Reheating Chicken – is it Safe?

Reheating Chicken Safe
Reheating Chicken

If you want to reheat roast chicken, it is safe, so long as you stick with a couple of very easy and basic rules.   Reheating chicken is only dangerous if you’re not paying attention, or have a “devil may care” attitude towards food safety in general.  Food safety advice always has to work on the “lowest common denominator” basis, so errs on the side of caution.

Firstly, you need to cool the cooked chicken down as quickly as you can.  Certainly it should be in your fridge within an hour of it having been served.   But, putting warm things into the fridge needs to be thought about as you need to think about what else is close to the warm chicken – ideally you should have managed to cool the chicken down quite a lot and put it onto its own shelf, well away from anything else.  When you reheat it, it should be PIPING hot, really cooked thoroughly.

It’s especially important that you don’t store raw and cooked chicken (or any meats) close to each other.  If you do have to have both in your fridge then keep the cooked chicken above the raw chicken.  The reason for this is that bacteria in raw foods can be transferred to cooked meats, so to minimise the potential for this if you keep cooked chicken above raw chicken then the raw chicken can’t spill, drip or splash anywhere near the cooked chicken.

Having said that, it’s a good idea to never put raw chicken in the fridge in any case, but to immediately put it into the freezer once you’ve bought it, which will kill any bacteria the chicken has.

Not all chicken carries the bacteria – when you want to reheat roast chicken you’re really treating it as if it did carry the ‘dangerous bacteria’ – but they don’t all have it.

Now, when actually reheating chicken you need to ensure that it is cooked thoroughly all the way through – turn, stir, mix up the chicken as you’re reheating it.  You can reheat chicken by any method you choose – microwave, oven baking, frying – the method isn’t important, it’s getting it thoroughly heated all the way through that’s important.

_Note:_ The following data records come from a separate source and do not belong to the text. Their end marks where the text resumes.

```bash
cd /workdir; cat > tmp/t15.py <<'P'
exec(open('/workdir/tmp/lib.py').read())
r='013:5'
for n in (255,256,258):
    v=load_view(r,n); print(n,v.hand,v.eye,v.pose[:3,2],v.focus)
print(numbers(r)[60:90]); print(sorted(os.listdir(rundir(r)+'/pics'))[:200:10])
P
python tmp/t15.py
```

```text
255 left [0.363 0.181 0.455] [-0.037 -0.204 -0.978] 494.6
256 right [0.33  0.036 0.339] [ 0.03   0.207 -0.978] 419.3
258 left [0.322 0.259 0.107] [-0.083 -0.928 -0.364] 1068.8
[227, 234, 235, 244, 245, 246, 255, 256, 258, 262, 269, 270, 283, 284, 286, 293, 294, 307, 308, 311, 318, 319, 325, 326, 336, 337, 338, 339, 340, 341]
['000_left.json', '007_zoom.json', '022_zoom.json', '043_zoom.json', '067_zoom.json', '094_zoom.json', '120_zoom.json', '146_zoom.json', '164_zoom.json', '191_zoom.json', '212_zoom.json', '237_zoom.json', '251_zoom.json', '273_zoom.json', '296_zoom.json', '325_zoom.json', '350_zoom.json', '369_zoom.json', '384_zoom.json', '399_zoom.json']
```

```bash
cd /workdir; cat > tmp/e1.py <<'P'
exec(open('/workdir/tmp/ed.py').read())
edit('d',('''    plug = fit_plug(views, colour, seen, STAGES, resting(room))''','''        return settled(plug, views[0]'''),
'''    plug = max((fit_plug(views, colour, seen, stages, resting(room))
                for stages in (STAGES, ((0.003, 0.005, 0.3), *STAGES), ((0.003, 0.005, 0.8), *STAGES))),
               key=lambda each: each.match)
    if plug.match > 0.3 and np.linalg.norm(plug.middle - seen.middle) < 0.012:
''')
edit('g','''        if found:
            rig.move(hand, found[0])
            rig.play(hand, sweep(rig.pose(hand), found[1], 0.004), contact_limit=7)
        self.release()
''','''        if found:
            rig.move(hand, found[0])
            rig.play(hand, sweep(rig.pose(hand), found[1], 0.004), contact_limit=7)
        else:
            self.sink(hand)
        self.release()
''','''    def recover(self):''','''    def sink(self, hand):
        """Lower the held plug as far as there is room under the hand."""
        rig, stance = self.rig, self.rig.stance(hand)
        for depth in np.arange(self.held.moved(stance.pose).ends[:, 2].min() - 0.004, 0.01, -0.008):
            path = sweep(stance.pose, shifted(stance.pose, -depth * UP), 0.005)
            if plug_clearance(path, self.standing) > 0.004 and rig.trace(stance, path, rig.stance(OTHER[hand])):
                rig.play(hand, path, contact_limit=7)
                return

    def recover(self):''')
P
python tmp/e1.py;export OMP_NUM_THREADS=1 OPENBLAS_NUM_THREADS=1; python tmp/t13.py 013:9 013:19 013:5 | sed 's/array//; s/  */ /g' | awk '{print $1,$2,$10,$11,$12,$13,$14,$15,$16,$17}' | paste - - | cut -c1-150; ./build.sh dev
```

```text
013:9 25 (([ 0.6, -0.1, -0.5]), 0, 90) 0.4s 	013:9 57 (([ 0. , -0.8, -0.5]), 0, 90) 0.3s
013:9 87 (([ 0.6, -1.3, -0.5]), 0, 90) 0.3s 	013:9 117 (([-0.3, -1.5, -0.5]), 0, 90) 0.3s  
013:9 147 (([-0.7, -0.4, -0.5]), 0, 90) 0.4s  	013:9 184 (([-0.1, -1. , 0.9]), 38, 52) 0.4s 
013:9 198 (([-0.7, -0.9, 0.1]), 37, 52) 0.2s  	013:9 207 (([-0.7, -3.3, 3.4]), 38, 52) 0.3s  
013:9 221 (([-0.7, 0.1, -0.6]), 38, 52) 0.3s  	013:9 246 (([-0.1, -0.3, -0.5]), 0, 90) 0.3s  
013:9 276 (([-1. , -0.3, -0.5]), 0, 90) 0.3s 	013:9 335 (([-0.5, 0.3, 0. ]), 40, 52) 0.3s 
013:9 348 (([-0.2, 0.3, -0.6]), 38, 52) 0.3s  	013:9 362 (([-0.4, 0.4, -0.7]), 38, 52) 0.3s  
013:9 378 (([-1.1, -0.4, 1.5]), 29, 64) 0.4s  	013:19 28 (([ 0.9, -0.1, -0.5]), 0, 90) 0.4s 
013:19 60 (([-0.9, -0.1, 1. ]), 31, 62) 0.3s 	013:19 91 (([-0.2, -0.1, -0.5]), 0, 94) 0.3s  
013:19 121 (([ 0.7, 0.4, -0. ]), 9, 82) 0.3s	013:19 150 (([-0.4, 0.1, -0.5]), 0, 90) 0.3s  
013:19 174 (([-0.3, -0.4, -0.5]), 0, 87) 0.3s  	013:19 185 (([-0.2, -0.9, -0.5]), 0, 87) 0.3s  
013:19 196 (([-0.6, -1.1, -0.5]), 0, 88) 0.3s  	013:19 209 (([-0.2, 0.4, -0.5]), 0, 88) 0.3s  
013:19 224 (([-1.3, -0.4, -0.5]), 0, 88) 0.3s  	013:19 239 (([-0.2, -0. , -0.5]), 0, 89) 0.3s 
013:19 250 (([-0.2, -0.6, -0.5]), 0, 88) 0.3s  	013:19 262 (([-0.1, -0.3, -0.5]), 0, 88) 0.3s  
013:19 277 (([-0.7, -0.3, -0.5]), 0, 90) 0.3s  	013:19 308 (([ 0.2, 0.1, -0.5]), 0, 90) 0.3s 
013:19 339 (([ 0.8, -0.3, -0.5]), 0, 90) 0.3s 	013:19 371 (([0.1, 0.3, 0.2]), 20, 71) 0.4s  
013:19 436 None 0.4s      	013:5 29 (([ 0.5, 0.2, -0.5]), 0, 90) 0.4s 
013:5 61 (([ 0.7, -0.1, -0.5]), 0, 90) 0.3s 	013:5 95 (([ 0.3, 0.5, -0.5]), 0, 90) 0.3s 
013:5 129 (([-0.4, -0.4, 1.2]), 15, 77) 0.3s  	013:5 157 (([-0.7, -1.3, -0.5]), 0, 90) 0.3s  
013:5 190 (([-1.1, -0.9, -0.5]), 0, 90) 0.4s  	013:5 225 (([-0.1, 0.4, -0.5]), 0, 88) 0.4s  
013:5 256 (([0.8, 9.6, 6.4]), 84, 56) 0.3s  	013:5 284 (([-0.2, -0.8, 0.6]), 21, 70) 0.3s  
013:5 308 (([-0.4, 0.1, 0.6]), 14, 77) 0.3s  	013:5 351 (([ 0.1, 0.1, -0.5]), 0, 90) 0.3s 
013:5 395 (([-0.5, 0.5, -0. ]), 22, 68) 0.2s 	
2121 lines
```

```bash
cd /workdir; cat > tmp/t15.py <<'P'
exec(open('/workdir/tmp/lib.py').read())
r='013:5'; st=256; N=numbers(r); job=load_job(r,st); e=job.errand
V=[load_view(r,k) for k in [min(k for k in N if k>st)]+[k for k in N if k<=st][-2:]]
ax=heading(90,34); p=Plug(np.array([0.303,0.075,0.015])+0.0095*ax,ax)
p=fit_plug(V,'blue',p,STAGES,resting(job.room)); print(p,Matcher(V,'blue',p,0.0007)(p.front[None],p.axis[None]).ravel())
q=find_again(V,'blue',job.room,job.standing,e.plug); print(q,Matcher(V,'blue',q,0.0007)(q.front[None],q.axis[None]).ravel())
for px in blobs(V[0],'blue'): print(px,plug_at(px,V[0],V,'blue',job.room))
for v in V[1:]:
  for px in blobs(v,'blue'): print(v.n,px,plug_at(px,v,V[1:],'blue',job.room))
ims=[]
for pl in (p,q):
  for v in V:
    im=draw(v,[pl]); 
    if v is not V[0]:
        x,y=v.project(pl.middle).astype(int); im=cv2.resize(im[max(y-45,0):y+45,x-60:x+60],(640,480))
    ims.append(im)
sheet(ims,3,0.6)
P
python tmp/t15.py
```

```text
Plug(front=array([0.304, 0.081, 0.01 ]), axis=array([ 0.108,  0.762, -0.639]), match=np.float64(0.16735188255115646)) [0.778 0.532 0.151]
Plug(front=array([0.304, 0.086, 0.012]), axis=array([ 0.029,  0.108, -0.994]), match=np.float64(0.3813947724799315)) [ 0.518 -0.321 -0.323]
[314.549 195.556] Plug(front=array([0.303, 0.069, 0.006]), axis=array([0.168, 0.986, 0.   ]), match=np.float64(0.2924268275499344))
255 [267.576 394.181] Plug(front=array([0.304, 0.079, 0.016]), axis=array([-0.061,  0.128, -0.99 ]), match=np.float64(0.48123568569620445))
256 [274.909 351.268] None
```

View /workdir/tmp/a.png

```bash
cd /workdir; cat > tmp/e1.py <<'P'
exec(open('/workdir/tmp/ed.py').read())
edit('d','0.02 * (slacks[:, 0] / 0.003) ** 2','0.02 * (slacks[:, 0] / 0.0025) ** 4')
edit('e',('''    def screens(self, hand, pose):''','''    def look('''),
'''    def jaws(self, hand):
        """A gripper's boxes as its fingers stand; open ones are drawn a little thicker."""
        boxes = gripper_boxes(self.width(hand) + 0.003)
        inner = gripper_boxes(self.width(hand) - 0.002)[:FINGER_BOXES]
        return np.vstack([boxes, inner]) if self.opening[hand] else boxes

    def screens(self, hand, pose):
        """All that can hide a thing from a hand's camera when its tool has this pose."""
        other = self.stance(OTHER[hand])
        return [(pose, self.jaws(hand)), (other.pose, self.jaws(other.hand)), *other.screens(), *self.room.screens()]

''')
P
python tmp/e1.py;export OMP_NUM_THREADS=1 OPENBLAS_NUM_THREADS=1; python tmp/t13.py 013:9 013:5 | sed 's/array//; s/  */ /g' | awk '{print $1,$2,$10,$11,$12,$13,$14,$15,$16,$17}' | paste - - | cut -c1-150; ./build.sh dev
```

Chicken Must be 75°C to be Safe

When reheating chicken you must ensure that the centre has reached a temperature of 75°C to be safe. As a rule of thumb if you know you’ve reheated the chicken thoroughly and it’s steaming and hot all the way through, that’s fine. For those who want to KNOW their food is safe, or cooked, then a simple food thermometer will be able to tell you the temperature easily – a gadget that’ll last you a lifetime and is great for cooking meat, reheating meat, or even cooking bread and cakes.

You can buy food thermometers online or at a local cook shop.

How Many Times Can You Reheat Chicken?

The maximum number of times is three.  You can cook chicken, then use some of those leftovers to make another dish, then reheat those leftovers again …. so long as you have been meticulous in your food hygiene and have cooled your food and reheated it so it’s HOT.  

I’d reheat chicken a maximum of three times.